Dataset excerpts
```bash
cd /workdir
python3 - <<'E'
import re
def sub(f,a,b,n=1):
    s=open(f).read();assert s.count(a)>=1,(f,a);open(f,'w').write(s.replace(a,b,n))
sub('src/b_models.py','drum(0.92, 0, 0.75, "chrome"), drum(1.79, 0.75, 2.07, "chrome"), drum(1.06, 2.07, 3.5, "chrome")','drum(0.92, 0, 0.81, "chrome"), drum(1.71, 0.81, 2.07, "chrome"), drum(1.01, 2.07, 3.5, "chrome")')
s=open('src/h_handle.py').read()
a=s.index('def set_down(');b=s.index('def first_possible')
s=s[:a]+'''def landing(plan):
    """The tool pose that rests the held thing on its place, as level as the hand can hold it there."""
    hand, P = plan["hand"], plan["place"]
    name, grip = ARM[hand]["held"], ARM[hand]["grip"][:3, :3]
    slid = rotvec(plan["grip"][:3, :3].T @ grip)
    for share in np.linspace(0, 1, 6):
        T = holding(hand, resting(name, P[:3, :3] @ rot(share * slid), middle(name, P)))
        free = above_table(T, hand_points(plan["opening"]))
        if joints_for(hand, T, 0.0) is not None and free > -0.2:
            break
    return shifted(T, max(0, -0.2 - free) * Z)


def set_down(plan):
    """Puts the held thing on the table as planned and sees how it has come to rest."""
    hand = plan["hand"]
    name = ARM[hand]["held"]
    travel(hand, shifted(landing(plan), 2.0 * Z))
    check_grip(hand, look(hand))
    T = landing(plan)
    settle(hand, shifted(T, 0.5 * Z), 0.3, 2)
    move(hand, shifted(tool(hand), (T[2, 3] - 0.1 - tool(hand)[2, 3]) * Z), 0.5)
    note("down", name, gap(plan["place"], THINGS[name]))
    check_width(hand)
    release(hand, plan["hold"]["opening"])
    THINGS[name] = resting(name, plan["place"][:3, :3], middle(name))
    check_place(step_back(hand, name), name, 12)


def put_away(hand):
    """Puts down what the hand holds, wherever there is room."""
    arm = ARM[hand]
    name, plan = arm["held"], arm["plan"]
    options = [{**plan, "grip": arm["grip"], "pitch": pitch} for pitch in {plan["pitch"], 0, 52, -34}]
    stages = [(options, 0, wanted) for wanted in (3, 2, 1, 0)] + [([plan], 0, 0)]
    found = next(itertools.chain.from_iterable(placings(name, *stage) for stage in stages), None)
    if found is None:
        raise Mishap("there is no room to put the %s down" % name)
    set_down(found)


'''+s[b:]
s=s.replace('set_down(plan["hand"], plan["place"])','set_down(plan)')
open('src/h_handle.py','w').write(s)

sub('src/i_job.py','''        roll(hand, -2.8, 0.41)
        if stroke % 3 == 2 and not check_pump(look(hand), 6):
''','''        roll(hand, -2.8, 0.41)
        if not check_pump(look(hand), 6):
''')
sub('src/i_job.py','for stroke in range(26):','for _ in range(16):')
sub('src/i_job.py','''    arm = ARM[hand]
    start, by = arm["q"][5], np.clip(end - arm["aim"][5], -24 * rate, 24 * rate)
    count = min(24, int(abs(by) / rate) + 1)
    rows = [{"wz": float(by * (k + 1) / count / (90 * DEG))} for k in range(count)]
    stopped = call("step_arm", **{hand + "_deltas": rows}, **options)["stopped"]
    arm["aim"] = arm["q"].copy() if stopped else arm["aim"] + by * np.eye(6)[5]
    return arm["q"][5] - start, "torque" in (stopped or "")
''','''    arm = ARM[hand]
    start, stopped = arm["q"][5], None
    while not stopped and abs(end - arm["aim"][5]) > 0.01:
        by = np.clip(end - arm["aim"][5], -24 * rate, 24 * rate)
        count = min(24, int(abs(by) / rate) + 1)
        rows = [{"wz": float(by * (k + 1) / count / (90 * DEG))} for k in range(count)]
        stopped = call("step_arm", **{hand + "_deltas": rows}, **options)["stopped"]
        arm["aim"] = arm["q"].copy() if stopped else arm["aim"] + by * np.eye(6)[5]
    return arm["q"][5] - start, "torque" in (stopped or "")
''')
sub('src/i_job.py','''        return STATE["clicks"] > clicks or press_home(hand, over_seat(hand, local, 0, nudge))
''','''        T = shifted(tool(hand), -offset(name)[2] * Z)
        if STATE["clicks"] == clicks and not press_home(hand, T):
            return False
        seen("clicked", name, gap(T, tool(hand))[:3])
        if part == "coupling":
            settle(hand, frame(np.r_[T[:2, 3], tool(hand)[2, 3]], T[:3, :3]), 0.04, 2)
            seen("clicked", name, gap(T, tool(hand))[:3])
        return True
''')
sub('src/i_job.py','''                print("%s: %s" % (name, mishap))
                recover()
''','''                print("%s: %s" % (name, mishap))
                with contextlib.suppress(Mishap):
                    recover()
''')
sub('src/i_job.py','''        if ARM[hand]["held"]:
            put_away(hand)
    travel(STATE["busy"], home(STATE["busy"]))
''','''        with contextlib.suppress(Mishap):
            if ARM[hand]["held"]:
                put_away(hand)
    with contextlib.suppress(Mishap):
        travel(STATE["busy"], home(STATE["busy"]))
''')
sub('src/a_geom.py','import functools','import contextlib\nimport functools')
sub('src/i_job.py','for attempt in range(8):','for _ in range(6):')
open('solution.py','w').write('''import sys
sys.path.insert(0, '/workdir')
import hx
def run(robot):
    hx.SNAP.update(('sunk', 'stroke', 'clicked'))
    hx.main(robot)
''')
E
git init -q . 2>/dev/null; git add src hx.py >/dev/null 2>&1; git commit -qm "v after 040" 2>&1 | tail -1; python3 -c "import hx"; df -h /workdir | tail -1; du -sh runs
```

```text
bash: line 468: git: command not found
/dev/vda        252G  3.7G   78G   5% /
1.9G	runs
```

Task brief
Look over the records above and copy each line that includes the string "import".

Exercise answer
import re
sub('src/a_geom.py','import functools','import contextlib\nimport functools')
open('solution.py','w').write('''import sys
import hx
git init -q . 2>/dev/null; git add src hx.py >/dev/null 2>&1; git commit -qm "v after 040" 2>&1 | tail -1; python3 -c "import hx"; df -h /workdir | tail -1; du -sh runs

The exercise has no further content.